Iraq and the UAE race to establish more oil pipelines

An employee of the Basra Oil Company, works at the Nahr Bin Umar Oil and Gas Field on the outskirts of the southern Iraqi city of Basra on April 29, 2026.
Hussein Faleh Afp | Getty Images
Iraq and the United Arab Emirates are planning to accelerate the expansion of oil pipelines to accommodate the capacity lost by the closure of the Strait of Hormuz, as new data reveal their strong dependence on the Persian Gulf.
Last week, the Iraqi Cabinet approved plans to speed up exports through the Kurdistan-Turkey pipeline network, which would more than triple its current exports from 220,000 barrels per day to 770,000.
The route provides an alternative route through Kurdistan to the Turkish Mediterranean port of Ceyhan.
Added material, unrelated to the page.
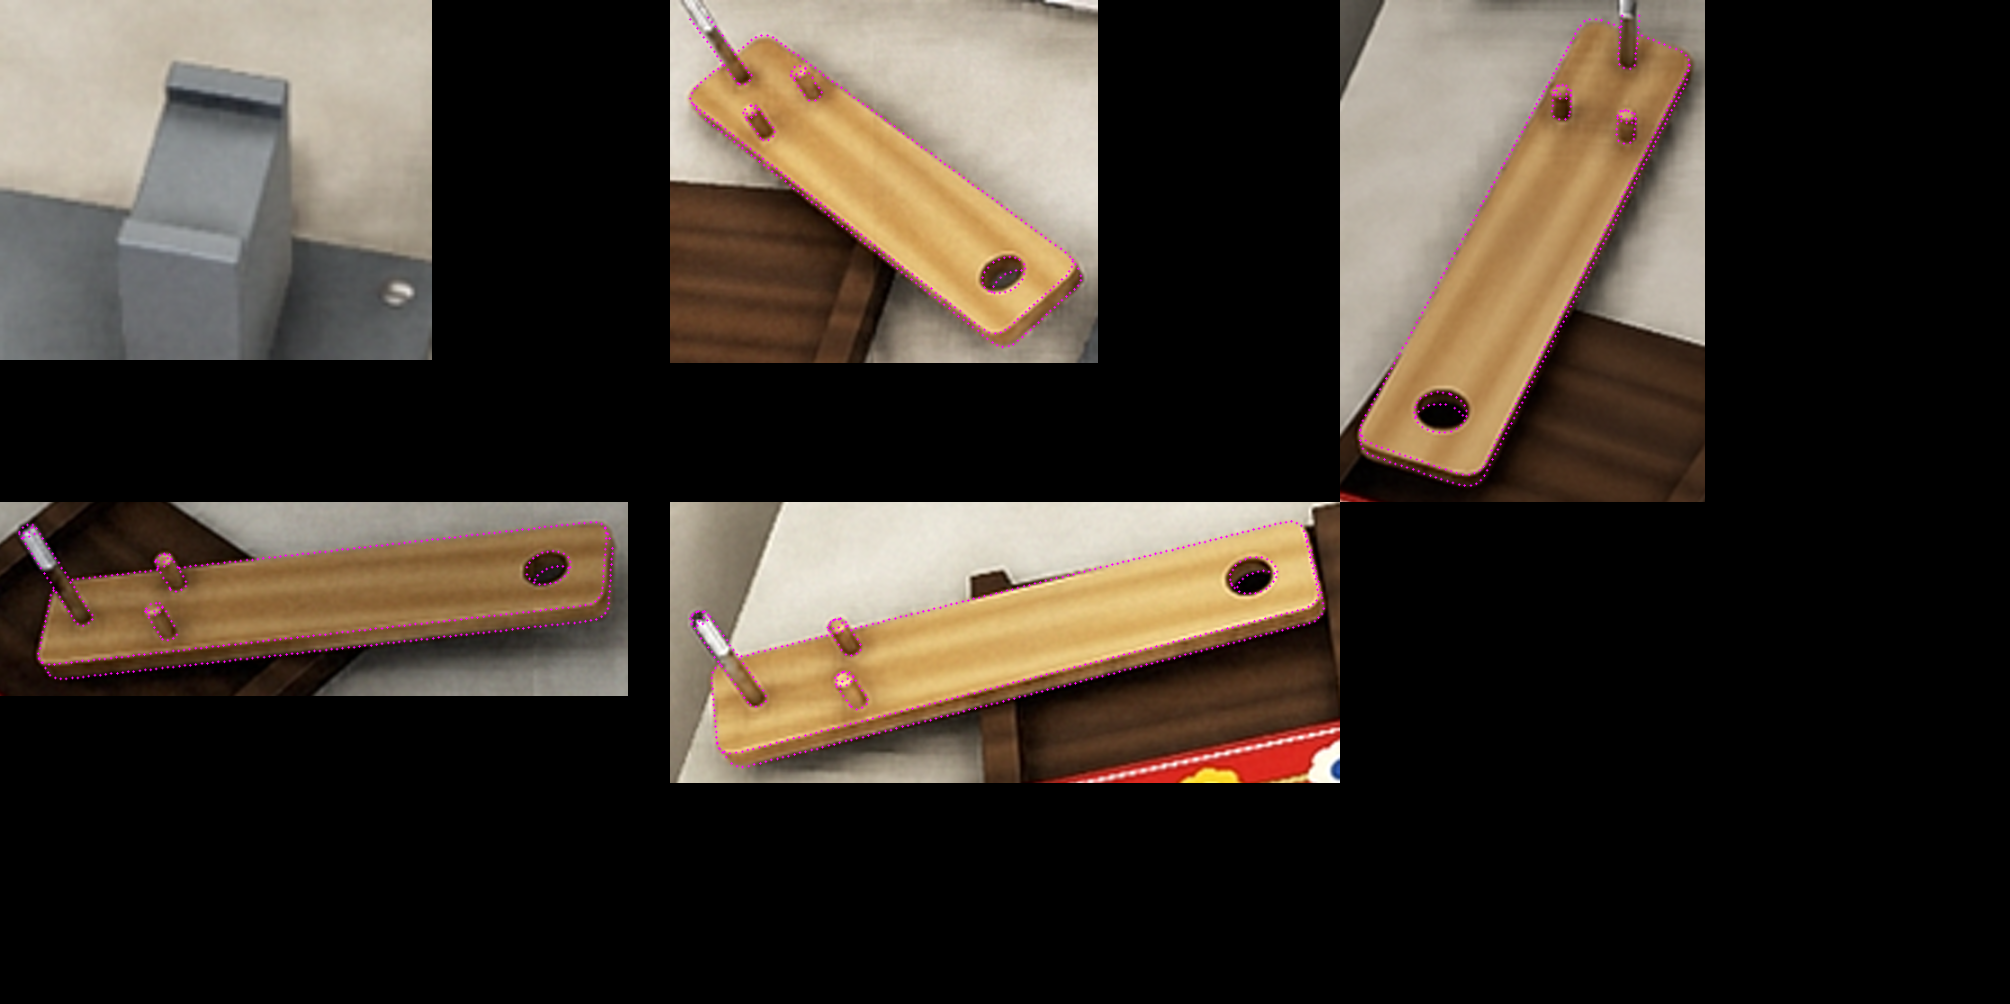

If fully operational, it should provide relief to Iraq’s oil-dependent economy, which contributes 53% of its real GDP by 2025, according to the World Bank.
Exclusive data shown to CNBC by economic intelligence provider QuantCube Technology shows that exports to Iraq as a whole have almost dried up since the start of the war, due to its geographic dependence on Hormuz.
The QuantCube index measures the volume of deadweight tonnage leaving Iraqi and UAE ports, providing an estimate of the weight of cargo carried by ships.
“Iraq is in a very difficult situation because we know that most, if not all of its oil, goes through Hormuz,” Alan Lemangnen, senior economist at QuantCube, told CNBC in an interview.
Iraq announced at a press conference on May 16 that it had shipped 10 million barrels of oil through the Strait of Hormuz in April, up from 93 million barrels before the war.
Meanwhile, Abu Dhabi is fast-tracking the construction of a new West-East pipeline to Fujairah as it looks to increase its oil export capacity and bypass the Strait of Hormuz chokepoint.
The project, which is expected to be online by 2027, will double the export capacity of Abu Dhabi National Oil Company (ADNOC).
The Crown Prince of Abu Dhabi Sheikh Khaled bin Mohamed bin Zayed Al Nahyan on May 15 called for the immediate delivery of the pipeline to meet the growing global energy demand.
The UAE can still export oil elsewhere, easing the impact of the Hormuz blockade.
“It is clear that Iraq, because of its location and its inability to move again, is in a much more difficult situation than the UAE or the KSA,” Lemangnen said.
“The UAE still has the Fujairah terminal. Even though it was destroyed during the war, it still has the vision, the infrastructure and the ships to send a large amount of oil.”
But even existing alternatives are vulnerable. The Saudi East-West pipeline was attacked by Iran in April, and Fujairah was also attacked by Iranian drones, disrupting oil loading operations at its export point.
The East-West pipeline, which links processing facilities near the Persian Gulf to an export point in the Red Sea, and the UAE pipeline to the port of Fujairah, has an estimated 3.5 to 5.5 million barrels per day (mb/d) of available capacity, the IEA notes, although Saudi Arabia said in March its pipeline was pumping 7 mb/d.
But the flow remains far short of the nearly 20 million barrels of oil and petroleum products that passed through the Strait of Hormuz every day before the war.
Developing alternative export routes involves not only huge investment in infrastructure, but also time. Often international agreements are required when pipelines pass through several areas.
Shipping through Hormuz remains below pre-war levels. Traffic on the sea route dropped to its lowest point since the Iran war in May, according to Lloyd’s List.
The ships are stuck in a dangerous Gulf invasion by Iran’s military unless they get Tehran’s permission to move through the established route through Hormuz. They also risk US sanctions if they cooperate with Iran.
– CNBC’s Emma Graham, Holly Ellyatt and Spencer Kimball also contributed to this report.